Cloudinary▌

by yoavniran
Access Cloudinary's Upload and Admin APIs to upload, manage, and search your digital assets with powerful media asset ma
Provides direct access to Cloudinary's Upload and Admin APIs for uploading, retrieving, searching, and managing digital media assets in your Cloudinary cloud.
best for
- / Content creators managing media libraries
- / Developers building media-rich applications
- / Teams automating asset workflows
capabilities
- / Upload media files to Cloudinary
- / Search and retrieve existing assets
- / Manage digital media metadata
- / Access Cloudinary Admin API functions
what it does
Connects AI assistants to Cloudinary's cloud storage for uploading and managing images, videos, and other digital media assets.
about
Cloudinary is a community-built MCP server published by yoavniran that provides AI assistants with tools and capabilities via the Model Context Protocol.

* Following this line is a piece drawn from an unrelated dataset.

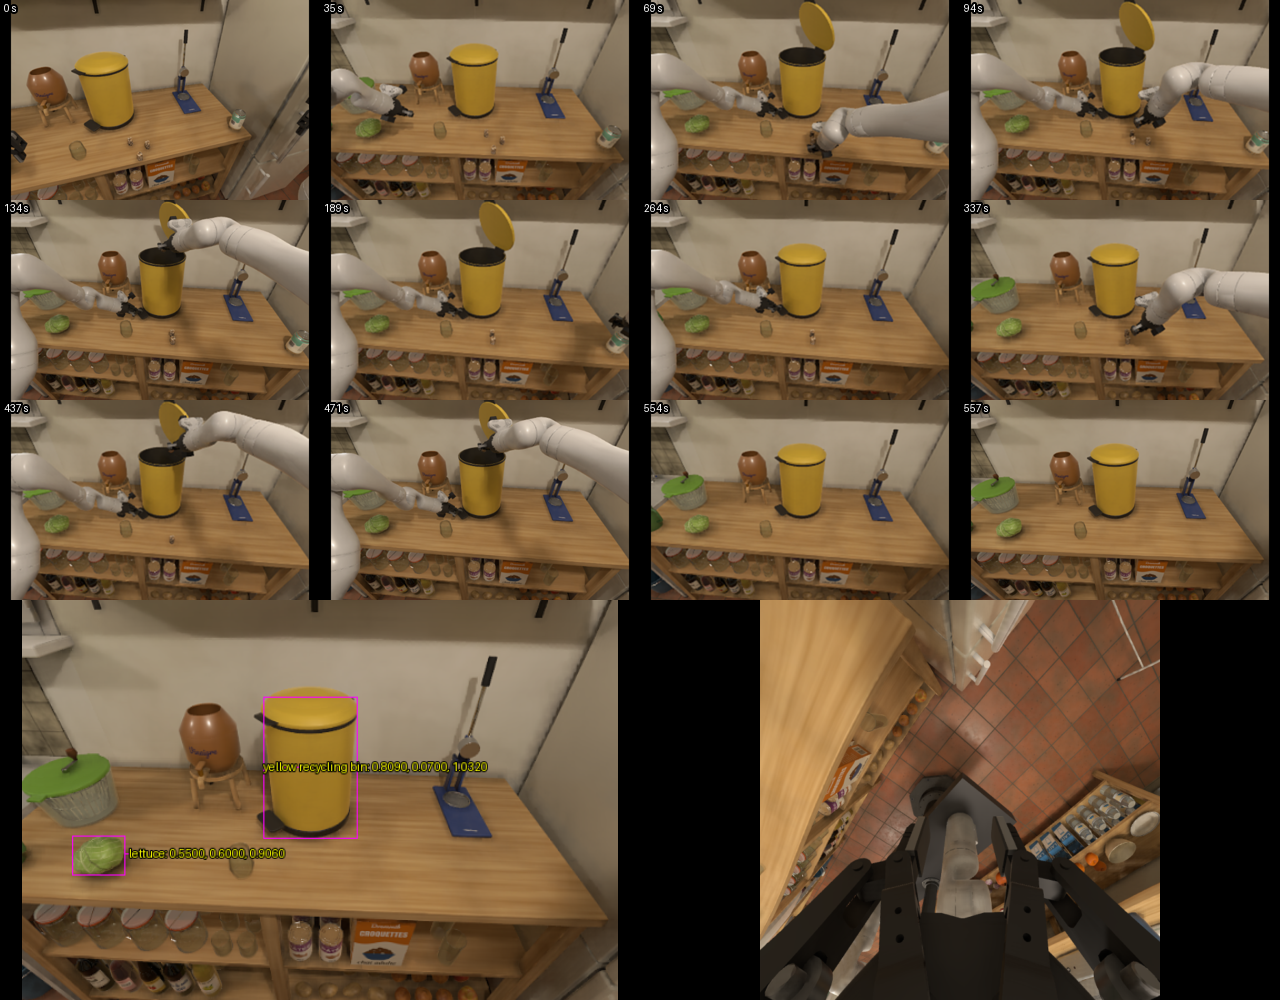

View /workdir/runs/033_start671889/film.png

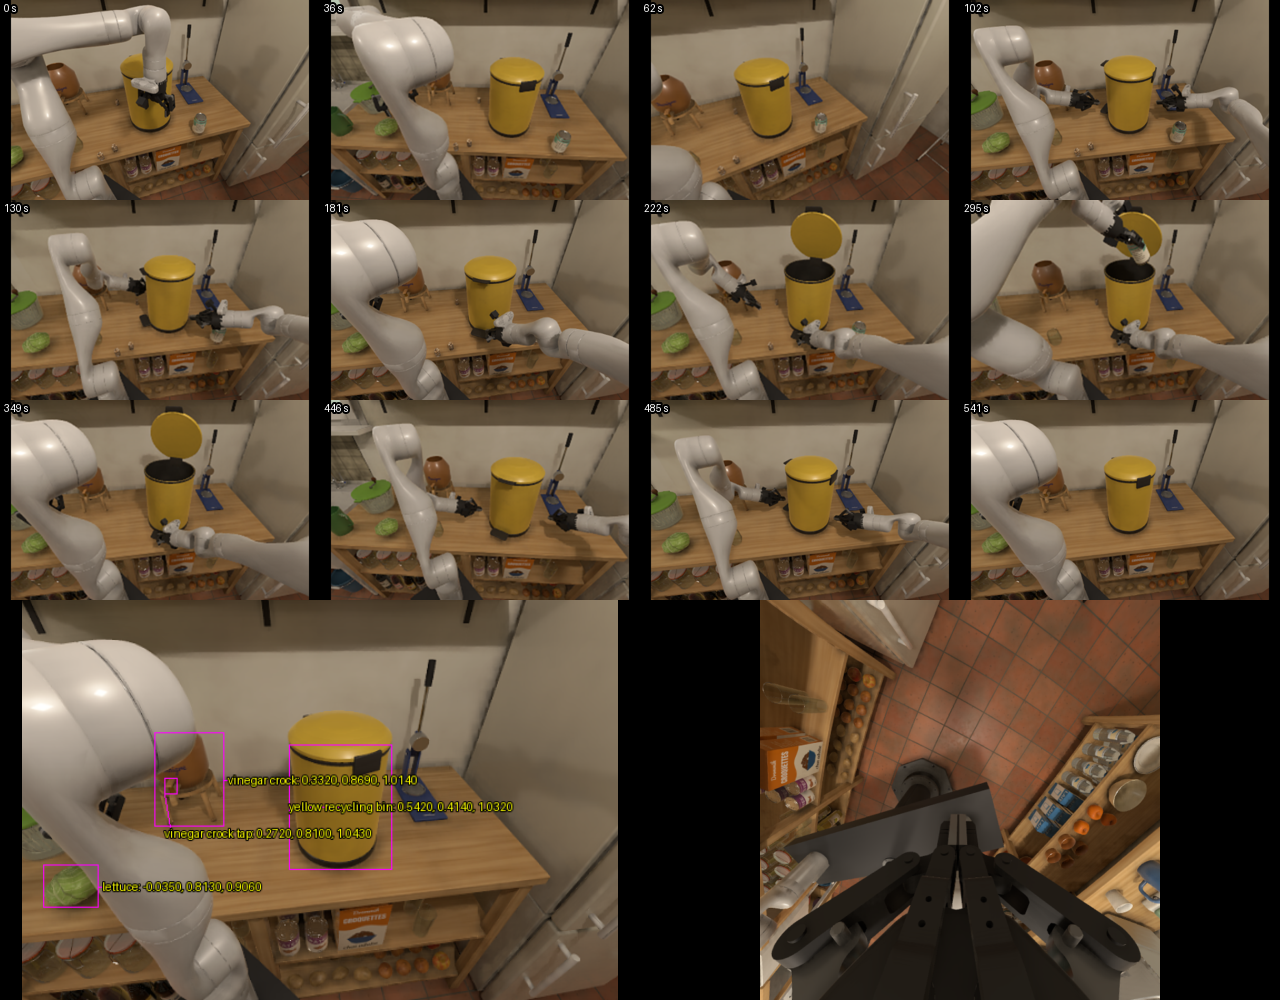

Access Cloudinary's Upload and Admin APIs to upload, manage, and search your digital assets with powerful media asset ma It is categorized under cloud infrastructure, productivity.
how to install
You can install Cloudinary in your AI client of choice. Use the install panel on this page to get one-click setup for Cursor, Claude Desktop, VS Code, and other MCP-compatible clients. This server runs locally on your machine via the stdio transport.
license
MIT
Cloudinary is released under the MIT license. This is a permissive open-source license, meaning you can freely use, modify, and distribute the software.
readme
# Cloudinary MCP Server
FAQ
- What is the Cloudinary MCP server?
- Cloudinary is a Model Context Protocol (MCP) server profile on explainx.ai. MCP lets AI hosts (e.g. Claude Desktop, Cursor) call tools and resources through a standard interface; this page summarizes categories, install hints, and community ratings.
- How do MCP servers relate to agent skills?
- Skills are reusable instruction packages (often SKILL.md); MCP servers expose live capabilities. Teams frequently combine both—skills for workflows, MCP for APIs and data. See explainx.ai/skills and explainx.ai/mcp-servers for parallel directories.
- How are reviews shown for Cloudinary?
- This profile displays 10 aggregated ratings (sample rows for discoverability plus signed-in user reviews). Average score is about 4.5 out of 5—verify behavior in your own environment before production use.
Ratings
4.5★★★★★10 reviews- ★★★★★Shikha Mishra· Oct 10, 2024
Cloudinary is among the better-indexed MCP projects we tried; the explainx.ai summary tracks the official description.
- ★★★★★Piyush G· Sep 9, 2024
We evaluated Cloudinary against two servers with overlapping tools; this profile had the clearer scope statement.
- ★★★★★Chaitanya Patil· Aug 8, 2024
Useful MCP listing: Cloudinary is the kind of server we cite when onboarding engineers to host + tool permissions.
- ★★★★★Sakshi Patil· Jul 7, 2024
Cloudinary reduced integration guesswork — categories and install configs on the listing matched the upstream repo.
- ★★★★★Ganesh Mohane· Jun 6, 2024
I recommend Cloudinary for teams standardizing on MCP; the explainx.ai page compares cleanly with sibling servers.
- ★★★★★Oshnikdeep· May 5, 2024
Strong directory entry: Cloudinary surfaces stars and publisher context so we could sanity-check maintenance before adopting.
- ★★★★★Dhruvi Jain· Apr 4, 2024
Cloudinary has been reliable for tool-calling workflows; the MCP profile page is a good permalink for internal docs.
- ★★★★★Rahul Santra· Mar 3, 2024
According to our notes, Cloudinary benefits from clear Model Context Protocol framing — fewer ambiguous “AI plugin” claims.
- ★★★★★Pratham Ware· Feb 2, 2024
We wired Cloudinary into a staging workspace; the listing’s GitHub and npm pointers saved time versus hunting across READMEs.
- ★★★★★Yash Thakker· Jan 1, 2024
Cloudinary is a well-scoped MCP server in the explainx.ai directory — install snippets and categories matched our Claude Code setup.